A pretty good summary of Wittgenstein's reaction to the modern attempt to answer every question with a scientific approach - aka, what are we really going to learn about ourselves if we try to turn every question into a form of scientism.
A pretty good summary of Wittgenstein's reaction to the modern attempt to answer every question with a scientific approach - aka, what are we really going to learn about ourselves if we try to turn every question into a form of scientism.
One of my favorite thinkers, Ludwig. Personally I think matter always was and humans are just a piece of the totality.
Wittgenstein was not hostile to modern philosophy. That statement does not even make sense.

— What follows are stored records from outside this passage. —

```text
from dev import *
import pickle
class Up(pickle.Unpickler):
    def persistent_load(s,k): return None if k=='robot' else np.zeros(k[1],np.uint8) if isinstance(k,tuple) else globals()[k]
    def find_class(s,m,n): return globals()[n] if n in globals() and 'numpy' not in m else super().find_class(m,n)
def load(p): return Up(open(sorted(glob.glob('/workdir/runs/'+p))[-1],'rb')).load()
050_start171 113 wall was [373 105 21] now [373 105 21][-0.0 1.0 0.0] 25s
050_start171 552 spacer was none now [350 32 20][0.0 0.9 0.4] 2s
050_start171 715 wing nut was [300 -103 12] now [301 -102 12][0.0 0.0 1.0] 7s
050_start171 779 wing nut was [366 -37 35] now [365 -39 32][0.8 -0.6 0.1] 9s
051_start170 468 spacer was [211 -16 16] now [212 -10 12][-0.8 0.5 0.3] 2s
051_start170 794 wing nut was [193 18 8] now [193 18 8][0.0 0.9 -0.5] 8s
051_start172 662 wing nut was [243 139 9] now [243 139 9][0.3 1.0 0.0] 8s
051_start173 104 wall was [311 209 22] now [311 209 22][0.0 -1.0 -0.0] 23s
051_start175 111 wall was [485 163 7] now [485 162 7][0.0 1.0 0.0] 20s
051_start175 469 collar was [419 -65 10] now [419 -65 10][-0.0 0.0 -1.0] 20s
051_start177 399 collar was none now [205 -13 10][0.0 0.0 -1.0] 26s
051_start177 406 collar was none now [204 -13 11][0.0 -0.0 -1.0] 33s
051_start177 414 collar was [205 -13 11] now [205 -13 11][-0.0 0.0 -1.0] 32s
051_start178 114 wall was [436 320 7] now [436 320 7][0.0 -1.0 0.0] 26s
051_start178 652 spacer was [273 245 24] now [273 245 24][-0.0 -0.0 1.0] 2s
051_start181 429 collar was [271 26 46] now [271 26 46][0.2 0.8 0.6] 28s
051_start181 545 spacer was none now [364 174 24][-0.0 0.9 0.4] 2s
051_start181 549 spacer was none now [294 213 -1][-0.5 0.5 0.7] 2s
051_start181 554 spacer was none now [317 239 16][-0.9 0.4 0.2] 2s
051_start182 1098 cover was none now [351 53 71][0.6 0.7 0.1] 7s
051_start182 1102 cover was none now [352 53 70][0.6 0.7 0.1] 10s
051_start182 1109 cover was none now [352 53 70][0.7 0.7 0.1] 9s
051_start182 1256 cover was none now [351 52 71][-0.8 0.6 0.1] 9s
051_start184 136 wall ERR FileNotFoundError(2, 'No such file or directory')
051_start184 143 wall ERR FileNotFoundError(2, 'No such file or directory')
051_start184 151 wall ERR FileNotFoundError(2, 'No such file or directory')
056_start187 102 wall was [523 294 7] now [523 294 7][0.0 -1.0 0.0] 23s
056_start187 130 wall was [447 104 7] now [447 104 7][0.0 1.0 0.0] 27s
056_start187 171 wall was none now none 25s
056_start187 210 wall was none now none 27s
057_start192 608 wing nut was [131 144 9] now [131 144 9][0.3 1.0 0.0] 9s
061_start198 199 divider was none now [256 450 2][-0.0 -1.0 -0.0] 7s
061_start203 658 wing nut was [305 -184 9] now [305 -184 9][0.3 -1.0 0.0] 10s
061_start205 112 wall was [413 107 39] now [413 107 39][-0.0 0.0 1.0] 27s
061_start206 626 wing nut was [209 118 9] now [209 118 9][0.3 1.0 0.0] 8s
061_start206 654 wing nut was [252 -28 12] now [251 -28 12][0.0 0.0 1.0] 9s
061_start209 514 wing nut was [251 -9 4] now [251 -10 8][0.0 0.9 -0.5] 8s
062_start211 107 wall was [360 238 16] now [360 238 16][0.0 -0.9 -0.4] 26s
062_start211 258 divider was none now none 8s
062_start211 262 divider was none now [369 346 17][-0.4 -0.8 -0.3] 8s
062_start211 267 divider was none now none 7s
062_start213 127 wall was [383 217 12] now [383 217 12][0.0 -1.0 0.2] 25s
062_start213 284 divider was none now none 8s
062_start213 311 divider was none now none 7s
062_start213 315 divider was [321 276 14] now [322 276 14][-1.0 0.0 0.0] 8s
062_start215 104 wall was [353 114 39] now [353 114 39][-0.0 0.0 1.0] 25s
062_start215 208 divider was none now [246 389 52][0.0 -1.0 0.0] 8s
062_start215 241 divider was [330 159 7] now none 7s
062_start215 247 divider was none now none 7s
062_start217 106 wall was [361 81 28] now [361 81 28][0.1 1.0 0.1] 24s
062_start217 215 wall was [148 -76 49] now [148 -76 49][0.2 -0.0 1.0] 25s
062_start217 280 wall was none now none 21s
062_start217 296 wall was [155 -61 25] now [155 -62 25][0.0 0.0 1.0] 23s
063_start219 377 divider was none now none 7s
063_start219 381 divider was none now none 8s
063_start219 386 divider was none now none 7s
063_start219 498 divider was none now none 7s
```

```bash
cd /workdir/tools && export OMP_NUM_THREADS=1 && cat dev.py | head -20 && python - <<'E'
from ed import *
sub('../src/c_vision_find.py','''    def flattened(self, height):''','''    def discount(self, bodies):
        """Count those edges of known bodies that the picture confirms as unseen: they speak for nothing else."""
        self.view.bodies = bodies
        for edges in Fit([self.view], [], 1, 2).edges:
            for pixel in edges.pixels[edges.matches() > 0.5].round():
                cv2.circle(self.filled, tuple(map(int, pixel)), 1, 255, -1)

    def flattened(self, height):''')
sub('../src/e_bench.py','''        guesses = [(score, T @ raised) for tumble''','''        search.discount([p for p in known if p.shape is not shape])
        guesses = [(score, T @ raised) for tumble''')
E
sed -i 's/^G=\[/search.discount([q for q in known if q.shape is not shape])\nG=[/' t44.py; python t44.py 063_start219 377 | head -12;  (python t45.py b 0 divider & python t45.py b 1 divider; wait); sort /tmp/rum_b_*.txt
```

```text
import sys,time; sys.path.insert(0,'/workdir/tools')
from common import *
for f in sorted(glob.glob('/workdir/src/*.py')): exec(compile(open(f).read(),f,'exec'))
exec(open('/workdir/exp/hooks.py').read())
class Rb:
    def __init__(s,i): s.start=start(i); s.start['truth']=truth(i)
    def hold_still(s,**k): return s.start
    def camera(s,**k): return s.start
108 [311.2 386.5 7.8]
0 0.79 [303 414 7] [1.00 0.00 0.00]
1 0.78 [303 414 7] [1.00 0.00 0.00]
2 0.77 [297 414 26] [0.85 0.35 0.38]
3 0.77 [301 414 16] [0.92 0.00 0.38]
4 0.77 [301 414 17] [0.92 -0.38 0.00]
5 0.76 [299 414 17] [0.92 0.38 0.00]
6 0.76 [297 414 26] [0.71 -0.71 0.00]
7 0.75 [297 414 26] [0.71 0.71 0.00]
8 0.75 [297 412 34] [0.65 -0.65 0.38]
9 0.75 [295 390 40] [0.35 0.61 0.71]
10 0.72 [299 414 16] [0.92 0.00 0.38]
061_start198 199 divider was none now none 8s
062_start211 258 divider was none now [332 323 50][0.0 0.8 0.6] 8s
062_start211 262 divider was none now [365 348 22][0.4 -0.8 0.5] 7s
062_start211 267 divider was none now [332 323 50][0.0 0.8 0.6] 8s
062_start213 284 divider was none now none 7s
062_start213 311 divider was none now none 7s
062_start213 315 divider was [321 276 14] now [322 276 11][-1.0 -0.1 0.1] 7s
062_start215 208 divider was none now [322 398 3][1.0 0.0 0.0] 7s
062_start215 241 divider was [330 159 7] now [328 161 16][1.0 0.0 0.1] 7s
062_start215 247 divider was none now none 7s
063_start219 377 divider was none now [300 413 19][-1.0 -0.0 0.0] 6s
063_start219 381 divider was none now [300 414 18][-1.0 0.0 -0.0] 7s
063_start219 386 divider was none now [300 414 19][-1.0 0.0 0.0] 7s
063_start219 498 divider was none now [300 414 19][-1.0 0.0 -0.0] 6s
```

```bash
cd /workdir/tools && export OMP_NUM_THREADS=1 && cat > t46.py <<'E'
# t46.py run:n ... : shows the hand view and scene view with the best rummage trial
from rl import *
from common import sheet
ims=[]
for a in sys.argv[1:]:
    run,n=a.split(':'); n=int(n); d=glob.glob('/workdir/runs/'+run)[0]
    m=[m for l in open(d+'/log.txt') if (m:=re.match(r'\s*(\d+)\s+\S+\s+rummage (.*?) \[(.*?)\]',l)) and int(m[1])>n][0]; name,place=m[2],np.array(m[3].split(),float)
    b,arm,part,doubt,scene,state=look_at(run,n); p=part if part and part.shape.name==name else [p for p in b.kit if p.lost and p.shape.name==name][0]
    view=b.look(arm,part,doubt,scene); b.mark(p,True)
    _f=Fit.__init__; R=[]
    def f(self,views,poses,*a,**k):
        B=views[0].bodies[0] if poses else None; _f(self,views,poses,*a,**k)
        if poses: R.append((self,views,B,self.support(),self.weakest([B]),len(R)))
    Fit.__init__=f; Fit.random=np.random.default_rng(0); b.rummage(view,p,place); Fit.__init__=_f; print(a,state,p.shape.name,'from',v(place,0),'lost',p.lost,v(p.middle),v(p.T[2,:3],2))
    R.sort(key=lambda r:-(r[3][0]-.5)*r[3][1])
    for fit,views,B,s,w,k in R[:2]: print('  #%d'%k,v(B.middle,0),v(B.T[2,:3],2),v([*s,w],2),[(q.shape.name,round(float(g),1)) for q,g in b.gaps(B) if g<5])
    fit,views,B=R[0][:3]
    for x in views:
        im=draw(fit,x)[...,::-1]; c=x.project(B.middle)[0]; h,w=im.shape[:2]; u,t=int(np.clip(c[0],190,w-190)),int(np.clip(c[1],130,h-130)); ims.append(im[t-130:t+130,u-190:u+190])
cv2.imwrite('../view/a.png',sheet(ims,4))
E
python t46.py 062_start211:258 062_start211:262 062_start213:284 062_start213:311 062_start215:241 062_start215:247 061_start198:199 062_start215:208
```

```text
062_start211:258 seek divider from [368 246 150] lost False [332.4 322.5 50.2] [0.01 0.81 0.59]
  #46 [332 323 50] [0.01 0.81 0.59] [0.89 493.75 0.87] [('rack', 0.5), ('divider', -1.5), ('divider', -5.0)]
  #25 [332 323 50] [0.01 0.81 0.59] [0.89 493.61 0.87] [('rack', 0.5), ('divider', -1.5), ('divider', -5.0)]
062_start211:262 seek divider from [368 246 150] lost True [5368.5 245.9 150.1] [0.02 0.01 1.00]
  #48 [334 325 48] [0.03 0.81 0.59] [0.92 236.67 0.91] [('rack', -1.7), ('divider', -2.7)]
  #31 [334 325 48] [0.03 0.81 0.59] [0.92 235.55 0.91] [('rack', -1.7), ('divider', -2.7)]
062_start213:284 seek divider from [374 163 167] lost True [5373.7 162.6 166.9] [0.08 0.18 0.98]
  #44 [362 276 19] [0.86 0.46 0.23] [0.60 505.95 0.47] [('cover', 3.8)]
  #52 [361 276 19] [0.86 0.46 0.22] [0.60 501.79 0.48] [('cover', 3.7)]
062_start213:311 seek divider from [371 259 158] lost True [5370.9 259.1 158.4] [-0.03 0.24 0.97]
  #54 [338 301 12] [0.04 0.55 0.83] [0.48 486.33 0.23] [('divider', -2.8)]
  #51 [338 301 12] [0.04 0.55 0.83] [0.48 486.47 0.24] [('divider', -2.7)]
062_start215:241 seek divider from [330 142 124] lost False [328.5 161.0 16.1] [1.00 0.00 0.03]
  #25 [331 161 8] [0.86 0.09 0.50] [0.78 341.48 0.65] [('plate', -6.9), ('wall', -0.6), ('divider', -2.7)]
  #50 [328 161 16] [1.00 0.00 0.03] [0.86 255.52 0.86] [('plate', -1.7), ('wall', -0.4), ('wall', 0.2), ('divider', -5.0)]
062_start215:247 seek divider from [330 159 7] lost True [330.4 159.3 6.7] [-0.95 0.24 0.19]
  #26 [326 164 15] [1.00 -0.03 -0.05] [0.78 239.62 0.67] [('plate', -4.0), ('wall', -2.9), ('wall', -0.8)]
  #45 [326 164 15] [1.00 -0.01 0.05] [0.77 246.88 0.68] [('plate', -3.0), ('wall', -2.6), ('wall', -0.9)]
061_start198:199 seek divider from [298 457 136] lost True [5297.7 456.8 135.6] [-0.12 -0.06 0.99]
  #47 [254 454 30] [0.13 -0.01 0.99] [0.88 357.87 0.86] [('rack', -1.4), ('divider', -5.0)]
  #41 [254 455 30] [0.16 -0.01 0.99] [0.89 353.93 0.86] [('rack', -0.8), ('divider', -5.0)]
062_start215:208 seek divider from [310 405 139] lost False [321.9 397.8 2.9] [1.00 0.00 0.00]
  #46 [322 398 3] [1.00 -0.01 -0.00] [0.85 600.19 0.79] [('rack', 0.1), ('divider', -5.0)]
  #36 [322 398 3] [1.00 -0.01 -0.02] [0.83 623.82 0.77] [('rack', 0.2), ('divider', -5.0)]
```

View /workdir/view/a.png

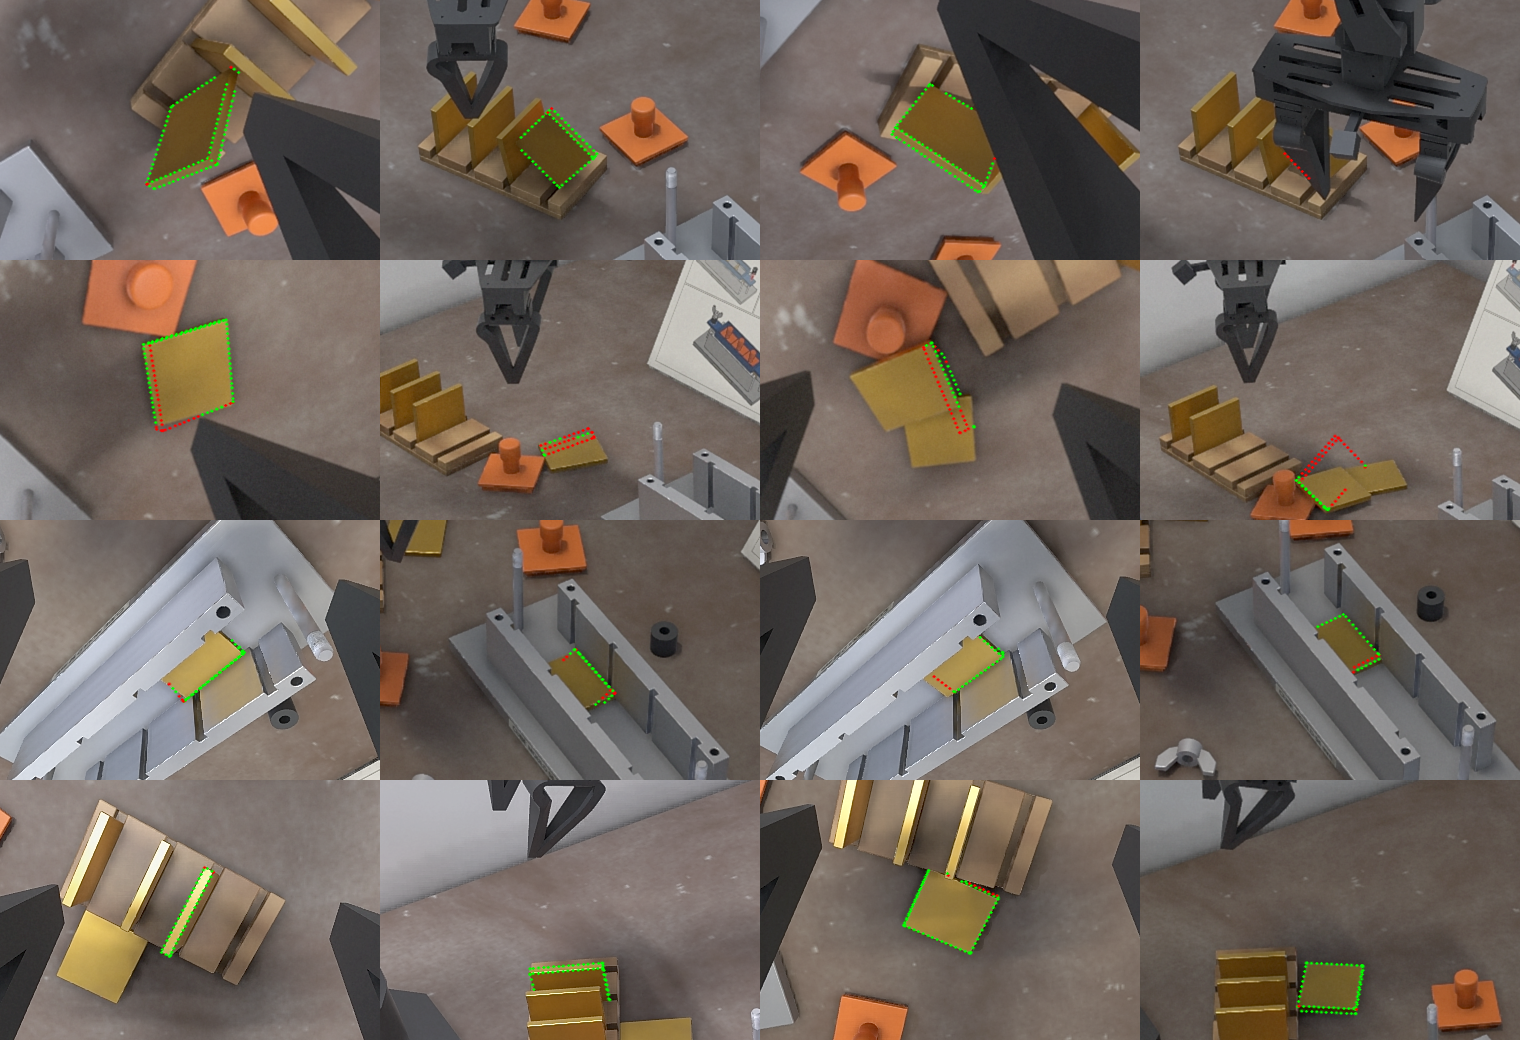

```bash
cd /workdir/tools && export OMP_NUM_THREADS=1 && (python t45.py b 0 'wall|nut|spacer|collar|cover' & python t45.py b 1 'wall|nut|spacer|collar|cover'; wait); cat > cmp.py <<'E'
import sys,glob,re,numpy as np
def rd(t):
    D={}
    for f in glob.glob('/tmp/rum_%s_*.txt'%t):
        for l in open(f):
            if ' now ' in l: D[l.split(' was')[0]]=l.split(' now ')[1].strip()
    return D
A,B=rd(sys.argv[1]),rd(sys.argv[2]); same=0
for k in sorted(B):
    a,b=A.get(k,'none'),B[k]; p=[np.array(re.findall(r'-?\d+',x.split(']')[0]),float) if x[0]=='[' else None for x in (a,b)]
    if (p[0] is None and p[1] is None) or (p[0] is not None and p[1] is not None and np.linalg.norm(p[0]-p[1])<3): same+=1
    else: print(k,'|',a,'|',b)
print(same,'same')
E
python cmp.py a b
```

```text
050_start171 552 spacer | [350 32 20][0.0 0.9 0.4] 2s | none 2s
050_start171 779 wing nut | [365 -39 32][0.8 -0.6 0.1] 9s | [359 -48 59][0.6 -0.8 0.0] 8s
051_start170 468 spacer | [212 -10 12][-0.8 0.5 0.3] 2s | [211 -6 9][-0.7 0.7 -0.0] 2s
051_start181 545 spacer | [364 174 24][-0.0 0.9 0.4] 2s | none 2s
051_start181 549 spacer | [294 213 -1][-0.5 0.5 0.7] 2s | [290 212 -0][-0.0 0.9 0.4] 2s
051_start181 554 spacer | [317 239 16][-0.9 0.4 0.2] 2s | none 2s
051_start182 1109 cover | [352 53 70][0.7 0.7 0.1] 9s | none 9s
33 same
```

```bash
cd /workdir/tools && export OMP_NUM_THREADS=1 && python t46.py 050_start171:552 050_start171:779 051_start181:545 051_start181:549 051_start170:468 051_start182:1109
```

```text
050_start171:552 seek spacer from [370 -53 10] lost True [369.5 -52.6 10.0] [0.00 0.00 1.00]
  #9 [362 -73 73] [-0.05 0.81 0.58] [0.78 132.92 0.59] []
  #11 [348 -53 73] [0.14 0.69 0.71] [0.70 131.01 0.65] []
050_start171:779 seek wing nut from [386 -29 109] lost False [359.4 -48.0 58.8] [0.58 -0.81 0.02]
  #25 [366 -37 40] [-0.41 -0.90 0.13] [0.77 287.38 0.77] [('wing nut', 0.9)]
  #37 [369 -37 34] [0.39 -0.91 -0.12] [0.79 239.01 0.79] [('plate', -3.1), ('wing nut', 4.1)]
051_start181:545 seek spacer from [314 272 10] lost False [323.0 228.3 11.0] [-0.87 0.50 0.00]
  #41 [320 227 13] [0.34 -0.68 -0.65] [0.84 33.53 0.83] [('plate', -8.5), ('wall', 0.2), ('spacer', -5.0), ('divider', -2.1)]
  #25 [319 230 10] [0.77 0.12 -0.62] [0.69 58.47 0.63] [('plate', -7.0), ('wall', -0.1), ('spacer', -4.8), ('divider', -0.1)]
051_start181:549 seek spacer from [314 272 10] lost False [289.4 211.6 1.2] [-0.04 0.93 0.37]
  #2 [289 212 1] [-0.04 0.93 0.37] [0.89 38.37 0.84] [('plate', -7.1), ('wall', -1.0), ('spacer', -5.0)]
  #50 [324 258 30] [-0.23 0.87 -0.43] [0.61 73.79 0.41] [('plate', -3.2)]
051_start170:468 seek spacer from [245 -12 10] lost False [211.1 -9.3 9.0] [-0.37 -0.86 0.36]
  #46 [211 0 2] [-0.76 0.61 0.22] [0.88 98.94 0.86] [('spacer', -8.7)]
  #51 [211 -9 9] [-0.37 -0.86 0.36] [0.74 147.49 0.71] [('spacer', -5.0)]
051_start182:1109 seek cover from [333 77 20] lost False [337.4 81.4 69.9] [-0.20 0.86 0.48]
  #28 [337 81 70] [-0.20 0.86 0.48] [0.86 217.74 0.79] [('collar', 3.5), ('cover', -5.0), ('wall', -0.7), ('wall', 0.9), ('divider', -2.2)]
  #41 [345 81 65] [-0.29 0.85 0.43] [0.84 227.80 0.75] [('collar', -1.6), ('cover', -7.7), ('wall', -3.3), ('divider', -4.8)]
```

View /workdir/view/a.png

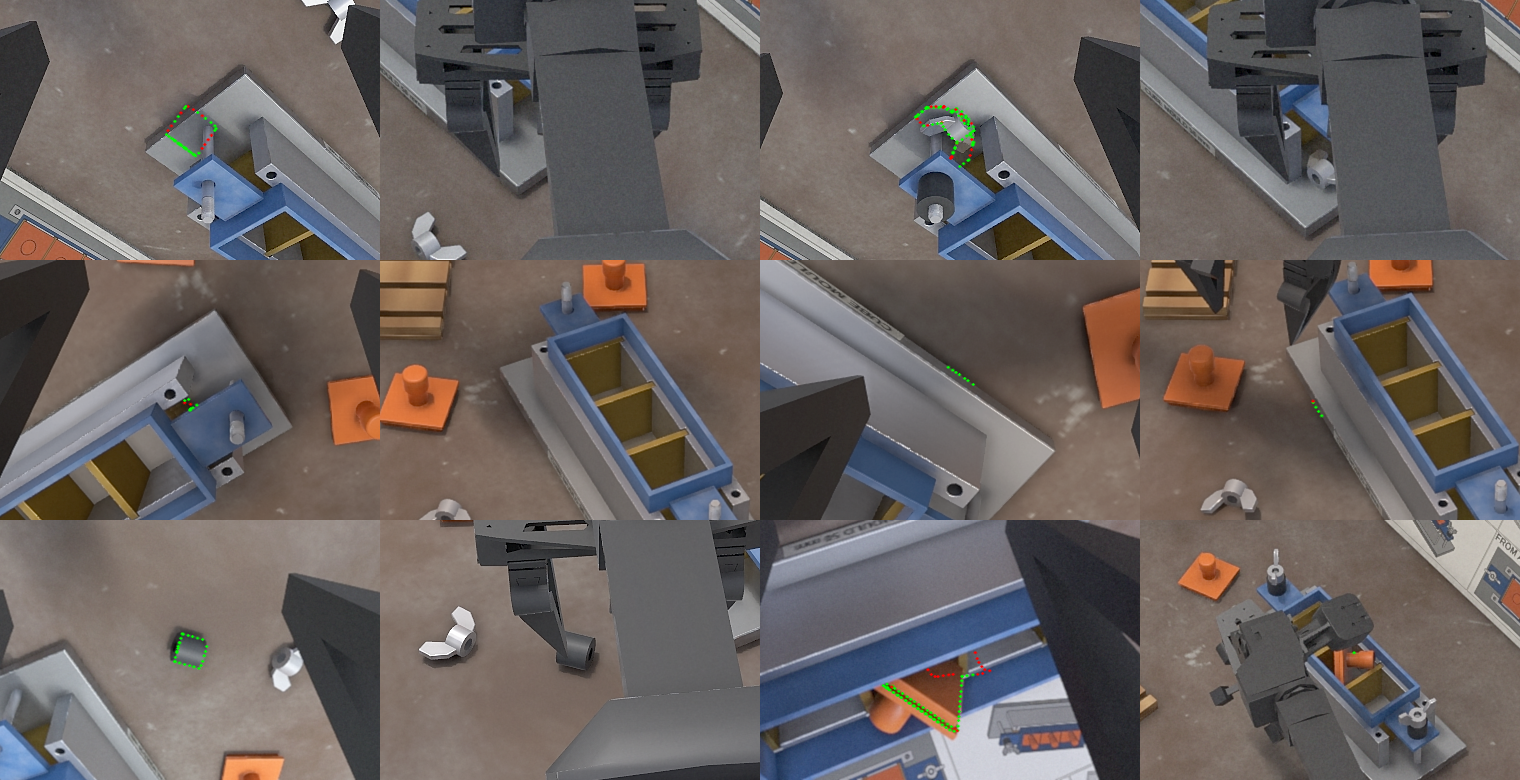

Why? YOU are hostile to any philosophy.
A pretty good summary of Wittgenstein's reaction to the modern attempt to answer every question with a scientific approach - aka, what are we really going to learn about ourselves if we try to turn every question into a form of scientism.
There is no such thing as 'scientism'!
Try being rational.
Where did I state hostility to "any philosophy?"
If you do not respond rationally and make a personal attack I will continue to ignore you.
Oxford English Dictionary:
"Scientism" - The belief that scientific methods can be applied to all problems, with the consequent application of inappropriate scientific methods in unsuitable circumstances.
https://www.oxfordreference.com/vie...cientific methods in unsuitable circumstances.
Why? YOU are hostile to ANY philosophy.